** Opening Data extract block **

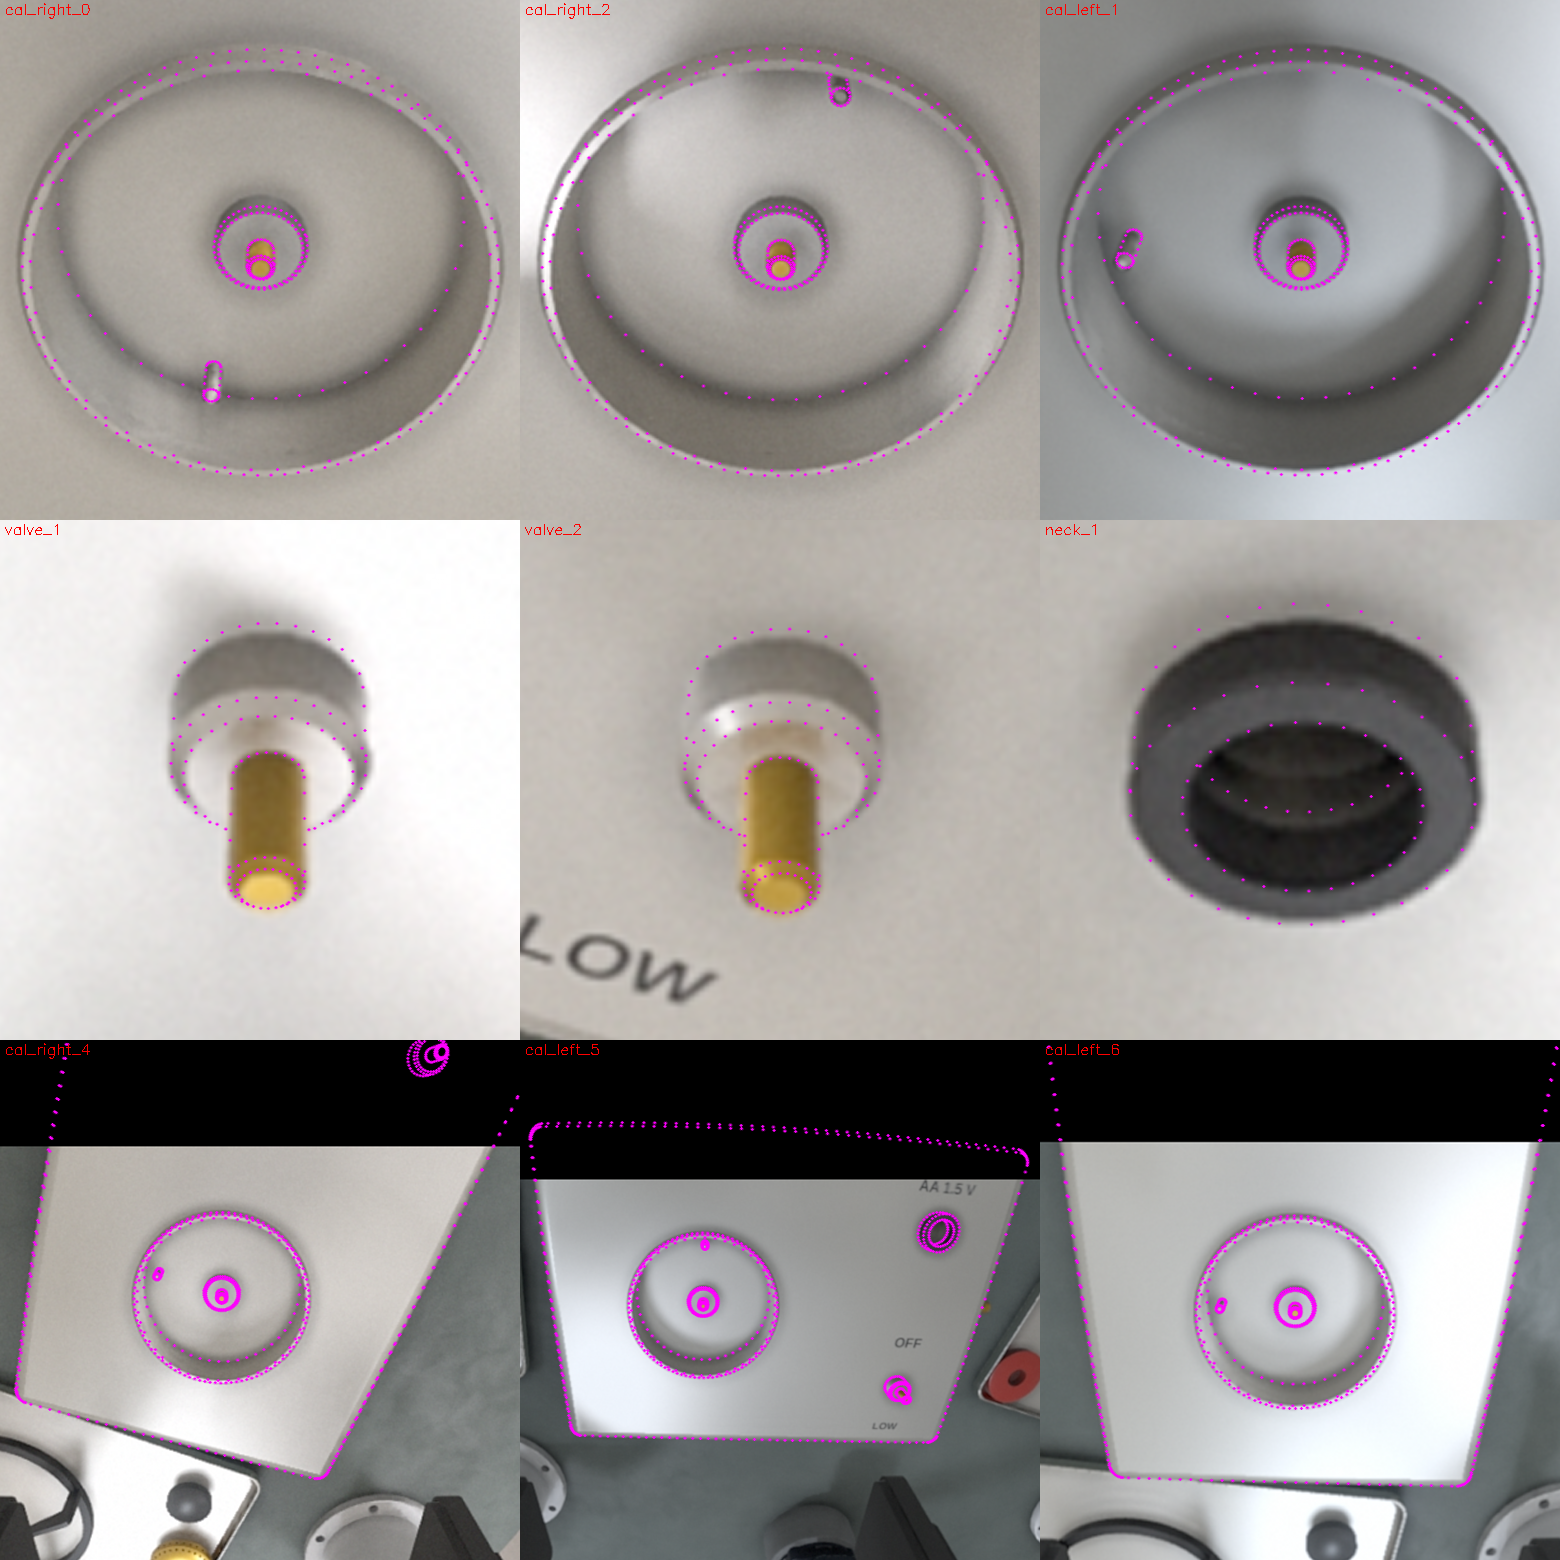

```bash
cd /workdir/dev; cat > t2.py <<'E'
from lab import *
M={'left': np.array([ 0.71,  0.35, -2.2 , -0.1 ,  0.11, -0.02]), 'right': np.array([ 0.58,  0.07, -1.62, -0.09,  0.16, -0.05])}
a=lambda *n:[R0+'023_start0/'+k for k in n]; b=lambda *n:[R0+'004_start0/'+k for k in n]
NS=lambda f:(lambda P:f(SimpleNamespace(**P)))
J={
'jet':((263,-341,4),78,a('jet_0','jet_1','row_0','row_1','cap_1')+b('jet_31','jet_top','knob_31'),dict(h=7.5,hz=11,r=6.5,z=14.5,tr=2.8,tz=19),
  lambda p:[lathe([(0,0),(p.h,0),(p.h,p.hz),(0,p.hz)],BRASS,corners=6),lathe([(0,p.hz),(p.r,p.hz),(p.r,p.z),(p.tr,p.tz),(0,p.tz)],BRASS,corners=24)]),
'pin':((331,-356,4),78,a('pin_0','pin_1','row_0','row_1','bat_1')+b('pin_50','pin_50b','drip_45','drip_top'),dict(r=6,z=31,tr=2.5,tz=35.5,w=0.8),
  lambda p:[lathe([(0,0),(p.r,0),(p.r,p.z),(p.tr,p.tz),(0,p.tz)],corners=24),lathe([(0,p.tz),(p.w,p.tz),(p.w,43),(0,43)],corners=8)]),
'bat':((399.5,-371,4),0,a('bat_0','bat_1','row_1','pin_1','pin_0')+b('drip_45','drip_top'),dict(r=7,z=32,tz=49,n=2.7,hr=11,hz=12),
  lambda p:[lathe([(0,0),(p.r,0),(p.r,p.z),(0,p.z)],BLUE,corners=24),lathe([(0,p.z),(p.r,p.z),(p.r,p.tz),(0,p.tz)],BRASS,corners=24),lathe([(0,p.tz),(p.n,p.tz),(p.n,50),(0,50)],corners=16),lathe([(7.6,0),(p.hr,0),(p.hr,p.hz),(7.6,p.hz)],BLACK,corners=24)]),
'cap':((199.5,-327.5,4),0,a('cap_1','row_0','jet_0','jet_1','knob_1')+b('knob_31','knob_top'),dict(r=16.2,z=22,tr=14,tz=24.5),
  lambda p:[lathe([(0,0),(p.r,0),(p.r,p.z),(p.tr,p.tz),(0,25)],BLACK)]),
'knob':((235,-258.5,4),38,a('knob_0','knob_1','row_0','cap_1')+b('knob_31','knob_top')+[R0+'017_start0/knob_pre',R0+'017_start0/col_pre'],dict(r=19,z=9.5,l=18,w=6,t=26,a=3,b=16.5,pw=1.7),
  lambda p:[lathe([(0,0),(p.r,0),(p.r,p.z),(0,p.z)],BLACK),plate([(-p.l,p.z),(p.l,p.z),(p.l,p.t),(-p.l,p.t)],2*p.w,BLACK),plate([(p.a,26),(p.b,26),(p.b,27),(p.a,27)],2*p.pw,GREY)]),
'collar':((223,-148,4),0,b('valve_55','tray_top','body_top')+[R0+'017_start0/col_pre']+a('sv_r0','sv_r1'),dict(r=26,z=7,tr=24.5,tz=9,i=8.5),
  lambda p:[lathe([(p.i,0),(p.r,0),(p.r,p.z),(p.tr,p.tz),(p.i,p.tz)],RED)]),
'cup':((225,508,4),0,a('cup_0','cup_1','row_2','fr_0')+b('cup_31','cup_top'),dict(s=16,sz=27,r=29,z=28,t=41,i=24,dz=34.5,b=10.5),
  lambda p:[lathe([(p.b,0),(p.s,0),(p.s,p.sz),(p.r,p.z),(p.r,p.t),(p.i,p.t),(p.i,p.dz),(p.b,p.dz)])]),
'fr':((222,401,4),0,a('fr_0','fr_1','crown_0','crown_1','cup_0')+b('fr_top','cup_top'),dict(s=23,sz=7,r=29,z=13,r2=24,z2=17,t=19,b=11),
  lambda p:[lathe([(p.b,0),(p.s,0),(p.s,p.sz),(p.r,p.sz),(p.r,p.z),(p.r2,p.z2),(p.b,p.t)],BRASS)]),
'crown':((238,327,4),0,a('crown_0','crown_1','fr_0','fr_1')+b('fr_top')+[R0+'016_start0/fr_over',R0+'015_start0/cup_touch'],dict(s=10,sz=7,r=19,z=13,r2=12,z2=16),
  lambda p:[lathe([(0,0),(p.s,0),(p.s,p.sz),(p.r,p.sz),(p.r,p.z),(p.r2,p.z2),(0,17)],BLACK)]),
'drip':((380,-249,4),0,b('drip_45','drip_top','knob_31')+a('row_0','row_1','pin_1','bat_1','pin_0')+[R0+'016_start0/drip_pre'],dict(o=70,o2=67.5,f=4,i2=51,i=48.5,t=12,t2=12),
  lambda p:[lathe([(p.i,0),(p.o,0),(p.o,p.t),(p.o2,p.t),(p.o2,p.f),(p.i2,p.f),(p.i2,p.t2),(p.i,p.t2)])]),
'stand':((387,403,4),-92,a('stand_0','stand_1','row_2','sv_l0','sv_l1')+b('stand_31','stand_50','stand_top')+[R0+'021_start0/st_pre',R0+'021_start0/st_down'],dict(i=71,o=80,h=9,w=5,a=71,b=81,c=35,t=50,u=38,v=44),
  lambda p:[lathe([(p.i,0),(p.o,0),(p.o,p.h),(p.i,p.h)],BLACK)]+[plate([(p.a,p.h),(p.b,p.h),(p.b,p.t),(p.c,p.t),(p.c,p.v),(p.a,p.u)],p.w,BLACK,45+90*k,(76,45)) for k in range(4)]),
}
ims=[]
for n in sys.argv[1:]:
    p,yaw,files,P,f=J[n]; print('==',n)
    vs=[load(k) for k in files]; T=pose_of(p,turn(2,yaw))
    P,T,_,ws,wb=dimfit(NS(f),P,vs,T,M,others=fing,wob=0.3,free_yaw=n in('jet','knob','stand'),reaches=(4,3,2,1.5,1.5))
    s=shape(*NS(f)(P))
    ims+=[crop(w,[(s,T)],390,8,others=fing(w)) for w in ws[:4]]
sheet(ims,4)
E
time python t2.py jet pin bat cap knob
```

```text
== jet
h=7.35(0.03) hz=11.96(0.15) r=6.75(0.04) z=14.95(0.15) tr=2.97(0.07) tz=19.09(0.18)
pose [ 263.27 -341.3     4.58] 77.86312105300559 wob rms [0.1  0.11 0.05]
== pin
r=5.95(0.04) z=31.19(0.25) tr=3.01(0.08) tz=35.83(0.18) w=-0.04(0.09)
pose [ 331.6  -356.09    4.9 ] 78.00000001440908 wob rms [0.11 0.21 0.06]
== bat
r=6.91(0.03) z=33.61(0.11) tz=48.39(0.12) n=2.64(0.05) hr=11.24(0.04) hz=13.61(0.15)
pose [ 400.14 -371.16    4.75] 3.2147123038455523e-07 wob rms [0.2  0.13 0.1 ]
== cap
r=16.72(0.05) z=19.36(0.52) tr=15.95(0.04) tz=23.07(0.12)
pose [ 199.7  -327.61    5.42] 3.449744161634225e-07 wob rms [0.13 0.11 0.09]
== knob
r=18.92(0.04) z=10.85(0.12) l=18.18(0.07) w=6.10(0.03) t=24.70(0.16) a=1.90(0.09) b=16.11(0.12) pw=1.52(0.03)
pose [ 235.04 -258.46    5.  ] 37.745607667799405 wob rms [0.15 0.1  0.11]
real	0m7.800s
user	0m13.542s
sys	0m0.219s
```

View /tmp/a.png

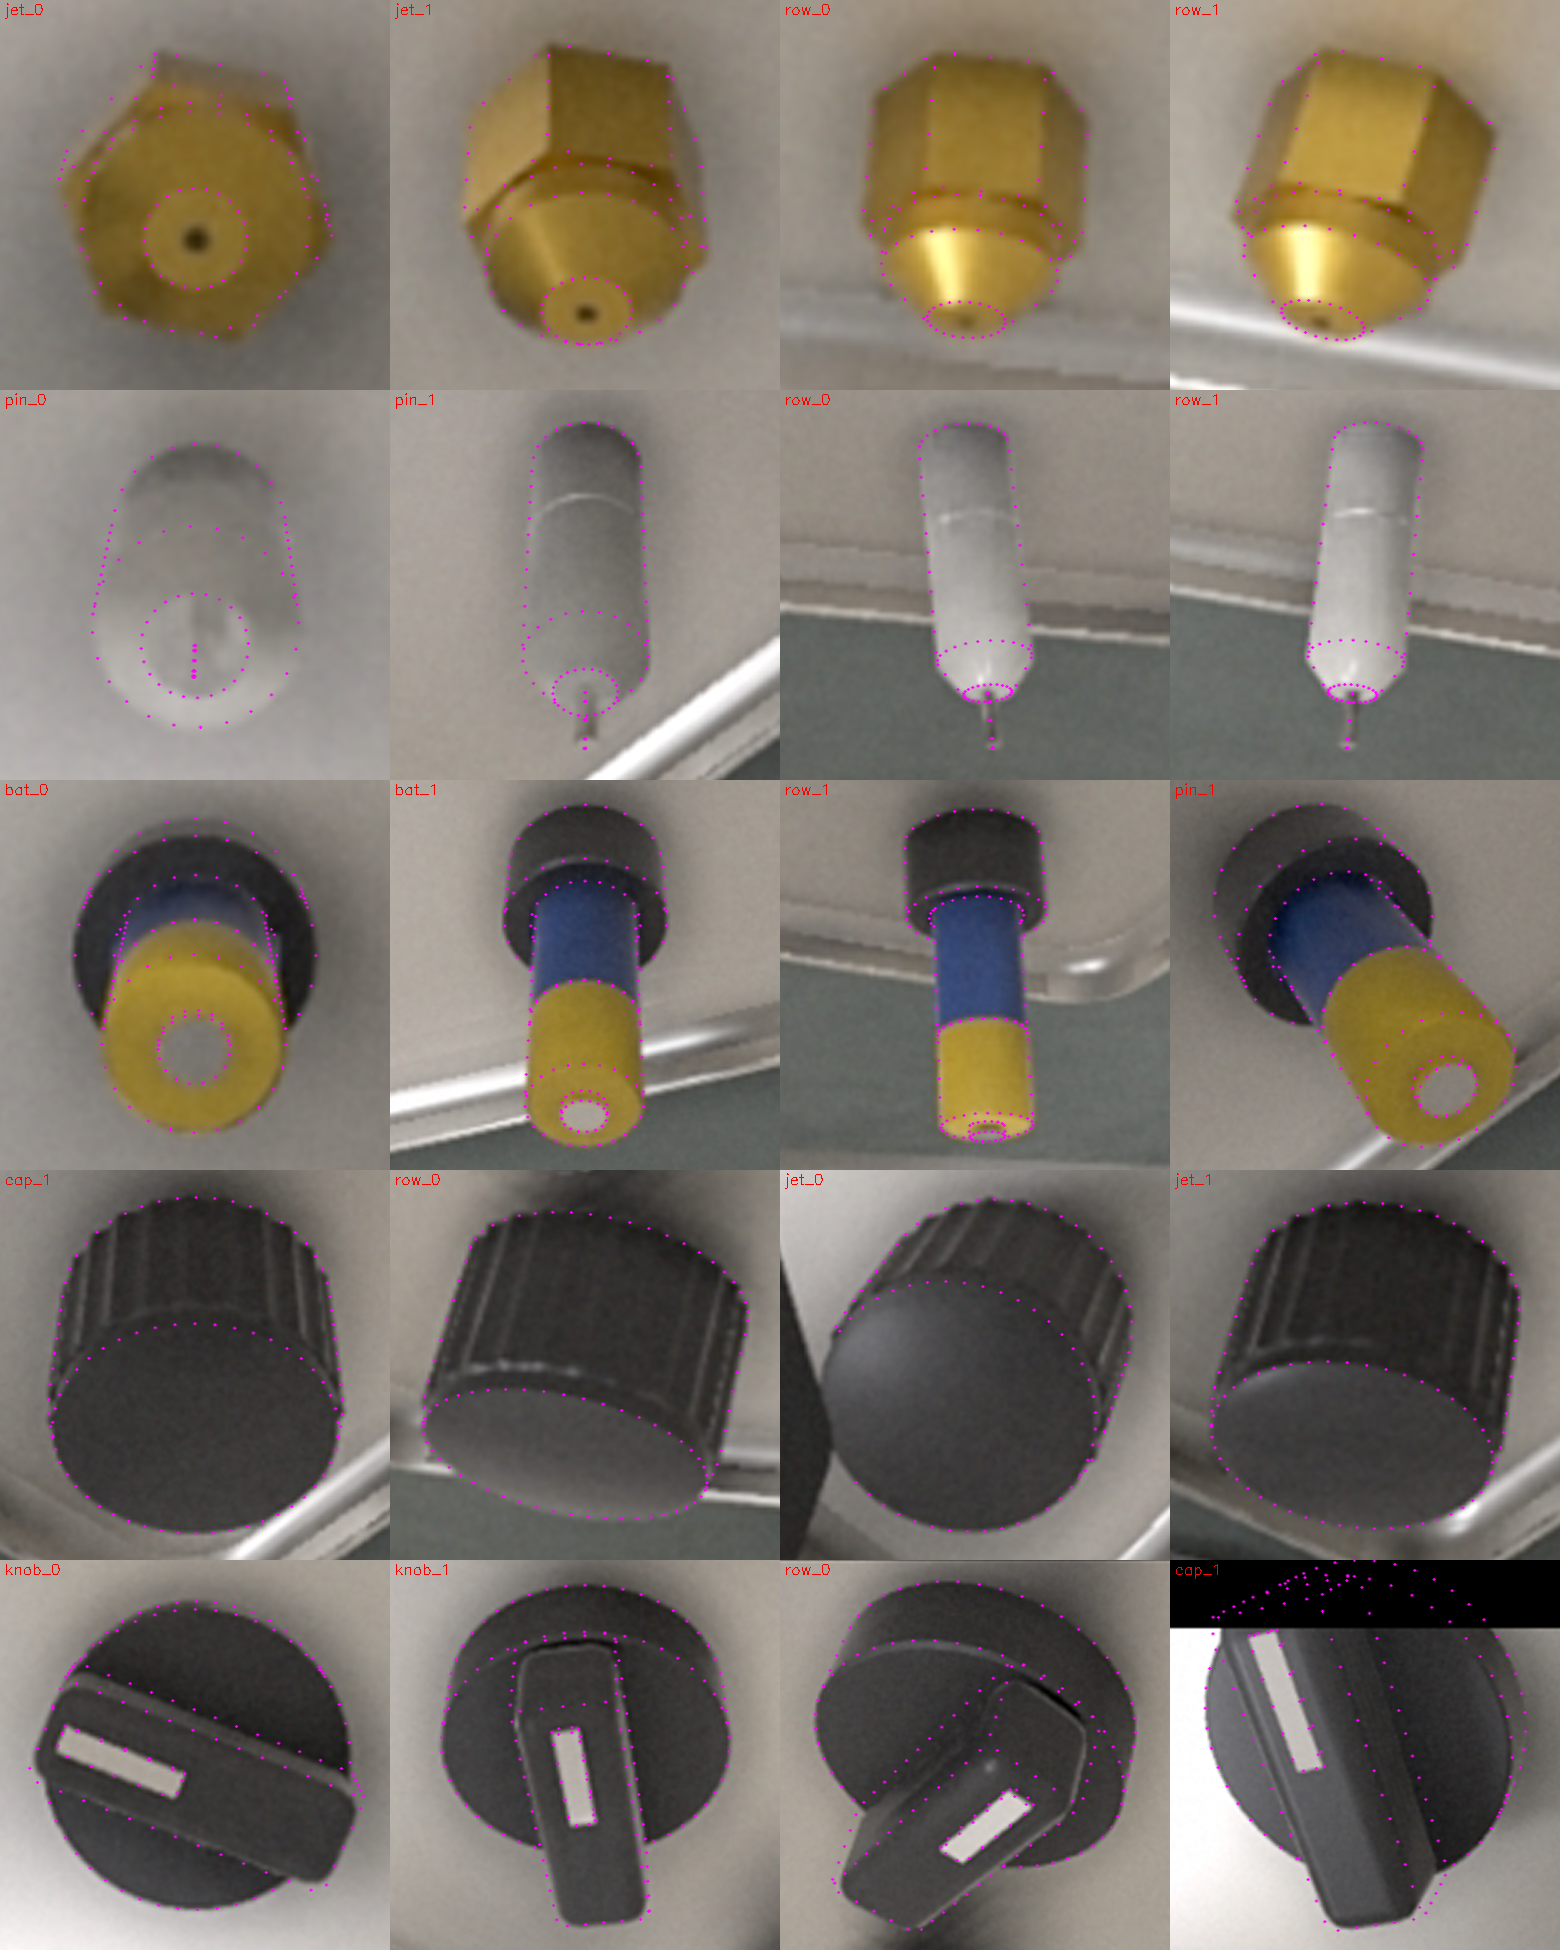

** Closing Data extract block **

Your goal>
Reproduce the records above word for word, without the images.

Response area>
```bash
cd /workdir/dev; cat > t2.py <<'E'
from lab import *
M={'left': np.array([ 0.71,  0.35, -2.2 , -0.1 ,  0.11, -0.02]), 'right': np.array([ 0.58,  0.07, -1.62, -0.09,  0.16, -0.05])}
a=lambda *n:[R0+'023_start0/'+k for k in n]; b=lambda *n:[R0+'004_start0/'+k for k in n]
NS=lambda f:(lambda P:f(SimpleNamespace(**P)))
J={
'jet':((263,-341,4),78,a('jet_0','jet_1','row_0','row_1','cap_1')+b('jet_31','jet_top','knob_31'),dict(h=7.5,hz=11,r=6.5,z=14.5,tr=2.8,tz=19),
  lambda p:[lathe([(0,0),(p.h,0),(p.h,p.hz),(0,p.hz)],BRASS,corners=6),lathe([(0,p.hz),(p.r,p.hz),(p.r,p.z),(p.tr,p.tz),(0,p.tz)],BRASS,corners=24)]),
'pin':((331,-356,4),78,a('pin_0','pin_1','row_0','row_1','bat_1')+b('pin_50','pin_50b','drip_45','drip_top'),dict(r=6,z=31,tr=2.5,tz=35.5,w=0.8),
  lambda p:[lathe([(0,0),(p.r,0),(p.r,p.z),(p.tr,p.tz),(0,p.tz)],corners=24),lathe([(0,p.tz),(p.w,p.tz),(p.w,43),(0,43)],corners=8)]),
'bat':((399.5,-371,4),0,a('bat_0','bat_1','row_1','pin_1','pin_0')+b('drip_45','drip_top'),dict(r=7,z=32,tz=49,n=2.7,hr=11,hz=12),
  lambda p:[lathe([(0,0),(p.r,0),(p.r,p.z),(0,p.z)],BLUE,corners=24),lathe([(0,p.z),(p.r,p.z),(p.r,p.tz),(0,p.tz)],BRASS,corners=24),lathe([(0,p.tz),(p.n,p.tz),(p.n,50),(0,50)],corners=16),lathe([(7.6,0),(p.hr,0),(p.hr,p.hz),(7.6,p.hz)],BLACK,corners=24)]),
'cap':((199.5,-327.5,4),0,a('cap_1','row_0','jet_0','jet_1','knob_1')+b('knob_31','knob_top'),dict(r=16.2,z=22,tr=14,tz=24.5),
  lambda p:[lathe([(0,0),(p.r,0),(p.r,p.z),(p.tr,p.tz),(0,25)],BLACK)]),
'knob':((235,-258.5,4),38,a('knob_0','knob_1','row_0','cap_1')+b('knob_31','knob_top')+[R0+'017_start0/knob_pre',R0+'017_start0/col_pre'],dict(r=19,z=9.5,l=18,w=6,t=26,a=3,b=16.5,pw=1.7),
  lambda p:[lathe([(0,0),(p.r,0),(p.r,p.z),(0,p.z)],BLACK),plate([(-p.l,p.z),(p.l,p.z),(p.l,p.t),(-p.l,p.t)],2*p.w,BLACK),plate([(p.a,26),(p.b,26),(p.b,27),(p.a,27)],2*p.pw,GREY)]),
'collar':((223,-148,4),0,b('valve_55','tray_top','body_top')+[R0+'017_start0/col_pre']+a('sv_r0','sv_r1'),dict(r=26,z=7,tr=24.5,tz=9,i=8.5),
  lambda p:[lathe([(p.i,0),(p.r,0),(p.r,p.z),(p.tr,p.tz),(p.i,p.tz)],RED)]),
'cup':((225,508,4),0,a('cup_0','cup_1','row_2','fr_0')+b('cup_31','cup_top'),dict(s=16,sz=27,r=29,z=28,t=41,i=24,dz=34.5,b=10.5),
  lambda p:[lathe([(p.b,0),(p.s,0),(p.s,p.sz),(p.r,p.z),(p.r,p.t),(p.i,p.t),(p.i,p.dz),(p.b,p.dz)])]),
'fr':((222,401,4),0,a('fr_0','fr_1','crown_0','crown_1','cup_0')+b('fr_top','cup_top'),dict(s=23,sz=7,r=29,z=13,r2=24,z2=17,t=19,b=11),
  lambda p:[lathe([(p.b,0),(p.s,0),(p.s,p.sz),(p.r,p.sz),(p.r,p.z),(p.r2,p.z2),(p.b,p.t)],BRASS)]),
'crown':((238,327,4),0,a('crown_0','crown_1','fr_0','fr_1')+b('fr_top')+[R0+'016_start0/fr_over',R0+'015_start0/cup_touch'],dict(s=10,sz=7,r=19,z=13,r2=12,z2=16),
  lambda p:[lathe([(0,0),(p.s,0),(p.s,p.sz),(p.r,p.sz),(p.r,p.z),(p.r2,p.z2),(0,17)],BLACK)]),
'drip':((380,-249,4),0,b('drip_45','drip_top','knob_31')+a('row_0','row_1','pin_1','bat_1','pin_0')+[R0+'016_start0/drip_pre'],dict(o=70,o2=67.5,f=4,i2=51,i=48.5,t=12,t2=12),
  lambda p:[lathe([(p.i,0),(p.o,0),(p.o,p.t),(p.o2,p.t),(p.o2,p.f),(p.i2,p.f),(p.i2,p.t2),(p.i,p.t2)])]),
'stand':((387,403,4),-92,a('stand_0','stand_1','row_2','sv_l0','sv_l1')+b('stand_31','stand_50','stand_top')+[R0+'021_start0/st_pre',R0+'021_start0/st_down'],dict(i=71,o=80,h=9,w=5,a=71,b=81,c=35,t=50,u=38,v=44),
  lambda p:[lathe([(p.i,0),(p.o,0),(p.o,p.h),(p.i,p.h)],BLACK)]+[plate([(p.a,p.h),(p.b,p.h),(p.b,p.t),(p.c,p.t),(p.c,p.v),(p.a,p.u)],p.w,BLACK,45+90*k,(76,45)) for k in range(4)]),
}
ims=[]
for n in sys.argv[1:]:
    p,yaw,files,P,f=J[n]; print('==',n)
    vs=[load(k) for k in files]; T=pose_of(p,turn(2,yaw))
    P,T,_,ws,wb=dimfit(NS(f),P,vs,T,M,others=fing,wob=0.3,free_yaw=n in('jet','knob','stand'),reaches=(4,3,2,1.5,1.5))
    s=shape(*NS(f)(P))
    ims+=[crop(w,[(s,T)],390,8,others=fing(w)) for w in ws[:4]]
sheet(ims,4)
E
time python t2.py jet pin bat cap knob
```

```text
== jet
h=7.35(0.03) hz=11.96(0.15) r=6.75(0.04) z=14.95(0.15) tr=2.97(0.07) tz=19.09(0.18)
pose [ 263.27 -341.3     4.58] 77.86312105300559 wob rms [0.1  0.11 0.05]
== pin
r=5.95(0.04) z=31.19(0.25) tr=3.01(0.08) tz=35.83(0.18) w=-0.04(0.09)
pose [ 331.6  -356.09    4.9 ] 78.00000001440908 wob rms [0.11 0.21 0.06]
== bat
r=6.91(0.03) z=33.61(0.11) tz=48.39(0.12) n=2.64(0.05) hr=11.24(0.04) hz=13.61(0.15)
pose [ 400.14 -371.16    4.75] 3.2147123038455523e-07 wob rms [0.2  0.13 0.1 ]
== cap
r=16.72(0.05) z=19.36(0.52) tr=15.95(0.04) tz=23.07(0.12)
pose [ 199.7  -327.61    5.42] 3.449744161634225e-07 wob rms [0.13 0.11 0.09]
== knob
r=18.92(0.04) z=10.85(0.12) l=18.18(0.07) w=6.10(0.03) t=24.70(0.16) a=1.90(0.09) b=16.11(0.12) pw=1.52(0.03)
pose [ 235.04 -258.46    5.  ] 37.745607667799405 wob rms [0.15 0.1  0.11]
real	0m7.800s
user	0m13.542s
sys	0m0.219s
```

View /tmp/a.png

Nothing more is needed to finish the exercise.